Penso que é aqui que o debate com os marginalistas ganha maior peso, que temos que mostrar que as preocupações que eles levantam já são explicadas e de forma muito mais consequente pelos marxistas. Aqui as vontades e escolhas subjetivas dos consumidores jogam efetivamente um peso, penso. Se um produto x, por exemplo, tem uma demanda, uma procura pelos consumidores, maior que o que é ofertado pelo mercado seu preço de mercado irá variar para cima em relação a seu valor, se a procura, a demanda, é menor que a oferta, o processo contrário se dará e seu preço de mercado será menor que seu valor.

A diferença entre valor e preço, assim, é o mecanismo através do qual o capitalismo adequa a quantidade de forças produtivas utilizadas para a produção das mercadorias específicas em relação as necessidades dos consumidores.

A grande vantagem do pensamento marxista em relação aos marginalistas, dessa forma, é que podemos entender essa relação (entre demanda e oferta) em sua dinamicidade e concretude, entendo as variações na taxa de lucro, por exemplo, quando se produz para além da demanda efetiva para aquela mercadoria, ou quando se produz menos que a demanda, por exemplo. Os marginalistas partem de hipóteses abstratas e estáticas, como a do diamante e do copo de água no deserto, que como abstrações mortas até podem fazer sentido, mas que não explicam a dinâmica da sociedade capitalista.

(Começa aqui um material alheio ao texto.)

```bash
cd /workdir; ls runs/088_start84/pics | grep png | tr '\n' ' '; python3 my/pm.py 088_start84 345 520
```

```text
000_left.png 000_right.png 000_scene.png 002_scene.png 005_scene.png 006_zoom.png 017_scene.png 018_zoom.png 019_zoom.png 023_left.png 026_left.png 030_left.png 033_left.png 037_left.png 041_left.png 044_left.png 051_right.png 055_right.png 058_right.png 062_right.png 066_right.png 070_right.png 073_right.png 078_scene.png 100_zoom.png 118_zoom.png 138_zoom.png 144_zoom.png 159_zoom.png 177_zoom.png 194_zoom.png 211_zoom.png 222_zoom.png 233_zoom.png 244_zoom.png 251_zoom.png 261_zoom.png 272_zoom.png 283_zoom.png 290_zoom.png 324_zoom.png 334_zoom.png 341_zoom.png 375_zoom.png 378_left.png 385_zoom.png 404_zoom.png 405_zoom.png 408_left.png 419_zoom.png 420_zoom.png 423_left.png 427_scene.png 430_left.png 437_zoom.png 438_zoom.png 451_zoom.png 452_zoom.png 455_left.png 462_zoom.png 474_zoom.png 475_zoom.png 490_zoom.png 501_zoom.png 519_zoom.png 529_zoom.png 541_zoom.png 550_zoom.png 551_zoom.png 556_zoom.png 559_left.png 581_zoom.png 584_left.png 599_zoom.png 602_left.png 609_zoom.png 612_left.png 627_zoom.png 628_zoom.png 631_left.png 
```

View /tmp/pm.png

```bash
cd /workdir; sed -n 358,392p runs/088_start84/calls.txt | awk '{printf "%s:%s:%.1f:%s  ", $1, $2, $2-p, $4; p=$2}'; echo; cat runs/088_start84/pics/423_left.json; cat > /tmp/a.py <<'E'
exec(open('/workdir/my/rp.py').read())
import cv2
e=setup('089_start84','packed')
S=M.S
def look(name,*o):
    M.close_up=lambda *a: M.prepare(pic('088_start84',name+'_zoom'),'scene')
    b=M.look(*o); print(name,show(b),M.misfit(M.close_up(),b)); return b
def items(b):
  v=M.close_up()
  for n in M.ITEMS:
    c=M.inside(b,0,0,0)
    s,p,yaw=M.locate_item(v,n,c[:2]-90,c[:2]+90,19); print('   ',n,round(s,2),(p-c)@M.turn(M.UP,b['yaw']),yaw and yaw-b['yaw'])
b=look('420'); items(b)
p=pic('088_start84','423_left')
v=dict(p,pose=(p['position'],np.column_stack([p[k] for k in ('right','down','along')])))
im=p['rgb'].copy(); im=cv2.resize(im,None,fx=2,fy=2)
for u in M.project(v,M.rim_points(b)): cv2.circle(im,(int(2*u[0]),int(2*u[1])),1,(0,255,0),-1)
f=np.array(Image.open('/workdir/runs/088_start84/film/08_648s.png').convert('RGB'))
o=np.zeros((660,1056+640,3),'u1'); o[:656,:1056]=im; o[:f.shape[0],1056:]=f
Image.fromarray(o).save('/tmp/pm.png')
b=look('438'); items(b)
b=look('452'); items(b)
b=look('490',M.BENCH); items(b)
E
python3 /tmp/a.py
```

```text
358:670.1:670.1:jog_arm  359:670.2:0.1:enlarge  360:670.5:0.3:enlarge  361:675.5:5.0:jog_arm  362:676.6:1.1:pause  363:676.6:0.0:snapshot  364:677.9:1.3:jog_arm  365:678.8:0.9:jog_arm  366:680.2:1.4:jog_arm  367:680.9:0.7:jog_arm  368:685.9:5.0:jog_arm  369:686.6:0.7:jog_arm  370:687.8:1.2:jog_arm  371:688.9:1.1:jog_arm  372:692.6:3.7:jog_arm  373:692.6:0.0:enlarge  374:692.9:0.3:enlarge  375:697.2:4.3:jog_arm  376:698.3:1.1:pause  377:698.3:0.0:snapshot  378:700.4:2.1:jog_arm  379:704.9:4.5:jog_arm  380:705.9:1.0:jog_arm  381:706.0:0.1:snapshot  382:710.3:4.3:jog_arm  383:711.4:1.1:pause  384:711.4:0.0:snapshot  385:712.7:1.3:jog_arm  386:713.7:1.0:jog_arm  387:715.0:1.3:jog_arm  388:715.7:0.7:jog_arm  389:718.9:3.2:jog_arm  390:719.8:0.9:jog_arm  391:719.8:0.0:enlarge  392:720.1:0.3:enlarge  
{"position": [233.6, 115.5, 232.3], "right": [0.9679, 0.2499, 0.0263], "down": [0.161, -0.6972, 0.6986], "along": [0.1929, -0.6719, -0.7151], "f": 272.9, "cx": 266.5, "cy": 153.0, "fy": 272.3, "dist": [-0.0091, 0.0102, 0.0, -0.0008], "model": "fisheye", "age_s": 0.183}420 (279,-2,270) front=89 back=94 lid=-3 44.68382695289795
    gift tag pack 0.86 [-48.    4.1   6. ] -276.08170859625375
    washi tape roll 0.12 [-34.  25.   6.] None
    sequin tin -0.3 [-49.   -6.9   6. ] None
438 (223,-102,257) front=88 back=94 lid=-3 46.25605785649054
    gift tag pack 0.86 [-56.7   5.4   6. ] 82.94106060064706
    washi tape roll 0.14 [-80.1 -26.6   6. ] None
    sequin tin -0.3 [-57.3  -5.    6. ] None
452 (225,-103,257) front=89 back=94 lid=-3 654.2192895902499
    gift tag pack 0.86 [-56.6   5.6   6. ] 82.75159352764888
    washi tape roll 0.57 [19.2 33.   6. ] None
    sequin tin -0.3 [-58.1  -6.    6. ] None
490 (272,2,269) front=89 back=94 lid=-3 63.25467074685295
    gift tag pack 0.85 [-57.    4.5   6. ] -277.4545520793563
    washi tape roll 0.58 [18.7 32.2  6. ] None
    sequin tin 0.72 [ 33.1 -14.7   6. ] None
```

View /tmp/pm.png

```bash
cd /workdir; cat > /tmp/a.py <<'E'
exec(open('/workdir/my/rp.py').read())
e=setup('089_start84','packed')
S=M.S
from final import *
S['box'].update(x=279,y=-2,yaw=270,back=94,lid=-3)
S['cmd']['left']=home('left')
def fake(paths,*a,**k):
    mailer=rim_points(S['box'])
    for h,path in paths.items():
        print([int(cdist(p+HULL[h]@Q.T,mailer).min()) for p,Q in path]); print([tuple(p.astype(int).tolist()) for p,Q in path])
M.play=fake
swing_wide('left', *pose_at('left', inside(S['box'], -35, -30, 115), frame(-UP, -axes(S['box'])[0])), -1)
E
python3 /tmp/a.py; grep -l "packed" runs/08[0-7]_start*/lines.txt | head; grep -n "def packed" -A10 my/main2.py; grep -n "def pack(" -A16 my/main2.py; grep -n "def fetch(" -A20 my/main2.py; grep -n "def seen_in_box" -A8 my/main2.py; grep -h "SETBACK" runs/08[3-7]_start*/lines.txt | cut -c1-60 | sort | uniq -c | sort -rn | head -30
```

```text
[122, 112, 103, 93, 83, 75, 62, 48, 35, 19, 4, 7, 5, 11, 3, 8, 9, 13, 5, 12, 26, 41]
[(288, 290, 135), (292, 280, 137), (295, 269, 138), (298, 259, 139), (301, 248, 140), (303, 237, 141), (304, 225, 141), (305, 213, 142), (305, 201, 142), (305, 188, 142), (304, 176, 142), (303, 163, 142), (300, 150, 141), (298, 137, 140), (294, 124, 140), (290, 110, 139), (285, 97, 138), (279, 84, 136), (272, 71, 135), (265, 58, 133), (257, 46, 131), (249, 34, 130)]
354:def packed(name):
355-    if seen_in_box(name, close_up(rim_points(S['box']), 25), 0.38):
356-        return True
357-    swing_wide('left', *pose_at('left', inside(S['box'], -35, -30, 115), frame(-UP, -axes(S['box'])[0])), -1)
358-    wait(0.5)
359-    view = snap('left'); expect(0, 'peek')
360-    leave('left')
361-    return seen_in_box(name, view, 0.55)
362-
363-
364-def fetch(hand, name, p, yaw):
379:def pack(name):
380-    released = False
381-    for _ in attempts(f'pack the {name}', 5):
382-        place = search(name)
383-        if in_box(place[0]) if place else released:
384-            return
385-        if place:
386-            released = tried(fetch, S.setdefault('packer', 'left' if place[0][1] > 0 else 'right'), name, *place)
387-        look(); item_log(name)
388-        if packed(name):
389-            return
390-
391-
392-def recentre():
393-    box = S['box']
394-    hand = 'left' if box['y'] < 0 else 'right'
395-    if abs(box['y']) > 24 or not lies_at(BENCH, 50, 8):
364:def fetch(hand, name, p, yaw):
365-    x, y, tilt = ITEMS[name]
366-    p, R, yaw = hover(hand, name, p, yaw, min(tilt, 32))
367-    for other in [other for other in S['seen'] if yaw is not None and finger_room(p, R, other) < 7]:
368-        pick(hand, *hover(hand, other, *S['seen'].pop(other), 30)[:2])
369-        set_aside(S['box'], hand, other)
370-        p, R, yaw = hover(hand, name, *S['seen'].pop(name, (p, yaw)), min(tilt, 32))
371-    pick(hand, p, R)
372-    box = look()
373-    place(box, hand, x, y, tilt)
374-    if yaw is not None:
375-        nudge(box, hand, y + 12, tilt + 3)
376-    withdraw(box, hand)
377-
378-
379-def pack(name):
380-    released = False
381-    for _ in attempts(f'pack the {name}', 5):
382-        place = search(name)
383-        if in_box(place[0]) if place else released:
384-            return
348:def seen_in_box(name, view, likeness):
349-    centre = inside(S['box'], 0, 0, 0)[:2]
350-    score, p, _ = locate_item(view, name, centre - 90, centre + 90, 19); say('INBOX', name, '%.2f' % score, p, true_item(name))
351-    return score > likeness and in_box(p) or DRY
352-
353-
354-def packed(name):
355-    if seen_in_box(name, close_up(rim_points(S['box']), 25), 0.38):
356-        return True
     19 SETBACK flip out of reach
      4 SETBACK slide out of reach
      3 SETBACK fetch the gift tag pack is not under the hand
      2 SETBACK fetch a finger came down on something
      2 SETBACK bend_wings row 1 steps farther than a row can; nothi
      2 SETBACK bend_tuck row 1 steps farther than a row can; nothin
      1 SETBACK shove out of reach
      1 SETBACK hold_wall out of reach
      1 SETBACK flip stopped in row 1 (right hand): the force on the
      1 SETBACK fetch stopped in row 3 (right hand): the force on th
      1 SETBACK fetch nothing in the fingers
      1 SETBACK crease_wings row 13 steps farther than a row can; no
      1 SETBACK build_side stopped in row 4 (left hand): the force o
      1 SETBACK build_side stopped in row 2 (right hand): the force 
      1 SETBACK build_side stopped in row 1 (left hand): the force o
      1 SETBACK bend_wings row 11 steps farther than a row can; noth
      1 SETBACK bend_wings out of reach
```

É aqui que se deve centrar o argumento contra eles; que a utilidade marginal (seria melhor usar a relação entre oferta e procura, claro) de uma mercadoria não é algo estático, mas que é fruto da ação social objetiva e dinâmica, histórica, entre os seres humanos. Tanto a oferta de mercadorias quanto a capacidade de consumo, a demanda efetiva, não são coisas dadas por azar e nem são estáticas como no exemplo do copo de água no deserto, mas são produtos da atividade objetiva, social, dos seres humanos. Se a demanda por uma mercadoria excede a oferta, fazendo com que seu preço seja maior que seu valor, gerando um lucro extraordinário nesse setor, isso irá trair novos investimentos naquele setor, aumentando a oferta por aquele produto, tornando a relação entre oferta e demanda equalizada e uma taxa de lucro média. Se o contrário acontece uma parte dos capitais será expulso daquele setor, aumentando o preço da mercadoria e produzindo novamente uma taxa de lucro média.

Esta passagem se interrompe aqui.